09 mai 2019

La Goûteuse d’Hitler

Postorino, Rosella

La Goûteuse d'Hitler

C’est un roman intéressant surtout par l’originalité du sujet : Rosa, une jeune Berlinoise quitte sa ville natale pour éviter les bombardements continuels et se réfugie chez ses beaux-parents en Prusse orientale alors que son mari, Gregor dont elle est sans nouvelles se bat sur le front russe.

Là, elle est réquisitionnée – on ne lui laisse pas le choix – avec neuf autres jeunes femmes pour goûter, à « la Tanière du Loup », les mets destinés à Hitler pour s’assurer qu’ils ne sont pas empoisonnés.

C’est une pratique qui date de la nuit des temps concernant tous les dictateurs et même certains rois de France. Rien de surprenant. Mais ces femmes, d’une part, sont payées pour manger dans l’angoisse avec la peur au ventre, se préparant à mourir à tout instant ; d’autre part, elles se culpabilisent de manger à leur faim alors que la population subit des restrictions alimentaires très sévères.
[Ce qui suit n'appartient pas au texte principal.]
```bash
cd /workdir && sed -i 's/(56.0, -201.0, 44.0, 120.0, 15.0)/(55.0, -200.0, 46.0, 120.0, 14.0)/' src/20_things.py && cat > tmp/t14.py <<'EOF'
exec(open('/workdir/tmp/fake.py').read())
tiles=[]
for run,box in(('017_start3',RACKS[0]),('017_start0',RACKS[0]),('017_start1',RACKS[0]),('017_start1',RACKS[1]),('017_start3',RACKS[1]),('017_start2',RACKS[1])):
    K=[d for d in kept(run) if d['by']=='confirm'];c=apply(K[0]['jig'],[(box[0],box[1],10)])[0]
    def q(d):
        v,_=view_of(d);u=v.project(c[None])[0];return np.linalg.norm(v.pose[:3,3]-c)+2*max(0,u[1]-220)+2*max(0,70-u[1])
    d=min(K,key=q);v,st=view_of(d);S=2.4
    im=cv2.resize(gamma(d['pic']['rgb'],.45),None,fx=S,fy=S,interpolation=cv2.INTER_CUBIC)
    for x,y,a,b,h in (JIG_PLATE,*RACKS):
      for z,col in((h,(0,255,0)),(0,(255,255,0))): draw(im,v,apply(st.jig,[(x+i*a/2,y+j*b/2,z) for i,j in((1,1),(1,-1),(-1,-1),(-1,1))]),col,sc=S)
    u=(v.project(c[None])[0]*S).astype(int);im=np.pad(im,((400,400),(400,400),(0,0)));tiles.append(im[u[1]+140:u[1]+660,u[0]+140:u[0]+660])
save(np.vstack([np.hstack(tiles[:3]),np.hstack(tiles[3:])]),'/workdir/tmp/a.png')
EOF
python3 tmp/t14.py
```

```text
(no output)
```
Des liens spéciaux vont s’établir entre ces goûteuses qui ne se sont pas choisies, tantôt assez amicaux, tantôt plutôt froids en particulier avec Elfriede que les SS feront disparaître quand ils découvriront qu’elle était juive. Mais surtout, Rosa, très anti-nazi, va se laisser séduire par le colonel SS Ziegler, chargé de surveiller ces goûteuses. C’est une traîtrise, mais son cas ne fut pas le seul pendant la guerre ! Même si elle se sent coupable, elle poursuit sa relation malgré tout, car son monde manque tant d’amour et d’humanité.

Dans ce roman, on sent que l’auteure n’a pas vécu, elle-même, cette épreuve des goûteuses, même si elle tente de la décrire de son mieux ; c’est une angoisse « transférée ». De même, l’ambiance n’est pas aussi dramatique qu’elle le fut : en Allemagne et en France « interdite ou occupée », c’était la terreur. On vivait continuellement dans la crainte obsessionnelle d’être dénoncé et envoyé dans des camps pour avoir dit un mot de trop ou fait un geste contre le régime !

En plus de quelques longueurs, la troisième partie est décevante : le lecteur s’y perd dans le temps et dans l’espace et, finalement, elle n’apporte pas beaucoup au roman qui est malgré tout à lire pour découvrir un pan peu connu de la vie en Allemagne pendant la Deuxième Guerre mondiale.

Titre original : Le Assaggiatrici

Membre : Outremont

Postorino, Rosella. La Goûteuse d’Hitler, Éditions Albin Michel, 2018, 2019, 384 pages.